Damage Control: Women on the Therapists, Beauticians and Trainers who Navigate Their Bodies
Various Authors Edited by: Emma Forrest
Traditionally, women share their secrets with their hairdressers. But what about their manicurists, masseurs, chi gong teachers, and tattoo artists? In Damage Control, women wax poetic about the experts and gurus who help them love themselves, sharing stories of everything from friendships born in the make-up chair to the utter dismay of a truly horrible haircut.

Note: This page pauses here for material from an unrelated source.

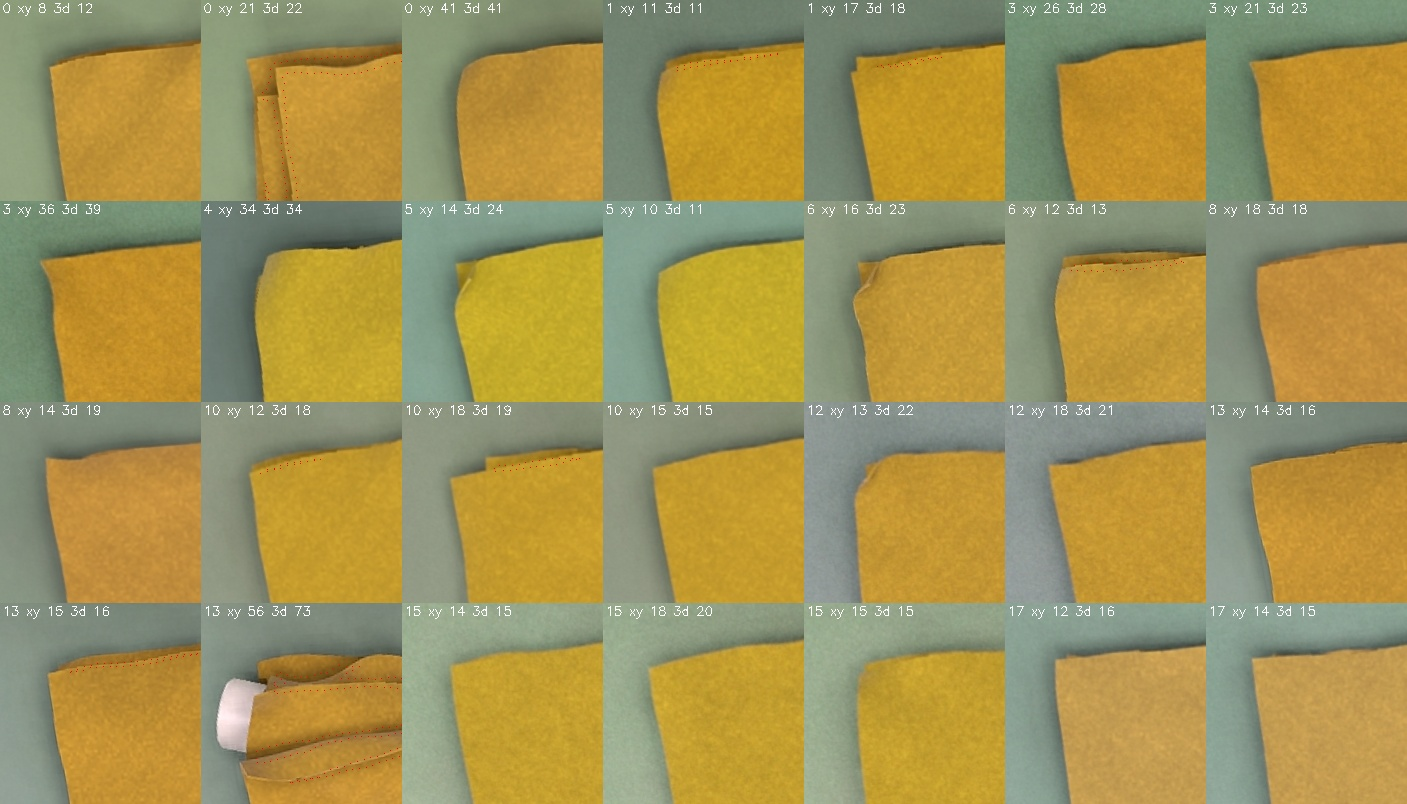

In this book Minnie Driver finally meets a Frenchman who understands her hair . . . and tries to teach her not to hate it, Marian Keyes remembers the blow-dry that pushed her over the edge, Francesca Lia Block tells the ugly story of the plastic surgeon who promised to make her beautiful, and Rose McGowan explains why it's harder to be depressed when you're glamorous . . . and shows how it takes a village to transform from mere mortal to movie star.
by Various Authors
A waterproof collection of fourteen stories about the satisfactions (and tribulations) of learning to swim, making huge splashes, and just floating, among other aquatic pursuits. The book includes stories from bestselling and highly regarded authors including: John Cheever, Ernest Hemingway, John Updike, A.M. Holmes, Amy Bloom and David Foster Wallace. You can read it by the pool, in the pool, or even in the bathtub.
On Chesil Beach
by Ian McEwan
McEwan is the author of two collections of stories and ten previous novels, including Enduring Love, Atonement, Saturday and Amsterdam, for which he won the Booker Prize for in 1998. His newest book is set in July of 1962. Florence is a talented musician who dreams of a career on the concert stage and of the perfect life she will create with Edward, an earnest young history student at University College of London, who unexpectedly wooed and won her heart. Newly married that morning, both virgins, Edward and Florence arrive at a hotel on the Dorset coast. At dinner in their rooms they struggle to suppress their worries about the wedding night to come. Edward, eager for rapture, frets over Florence's response to his advances and nurses a private fear of failure, while Florence's anxieties run deeper: she is overcome by sheer disgust at the idea of physical contact, but dreads disappointing her husband when they finally lie down together in the honeymoon suite. On Chesil Beach is a story of lives transformed by a gesture not made or a word not spoken.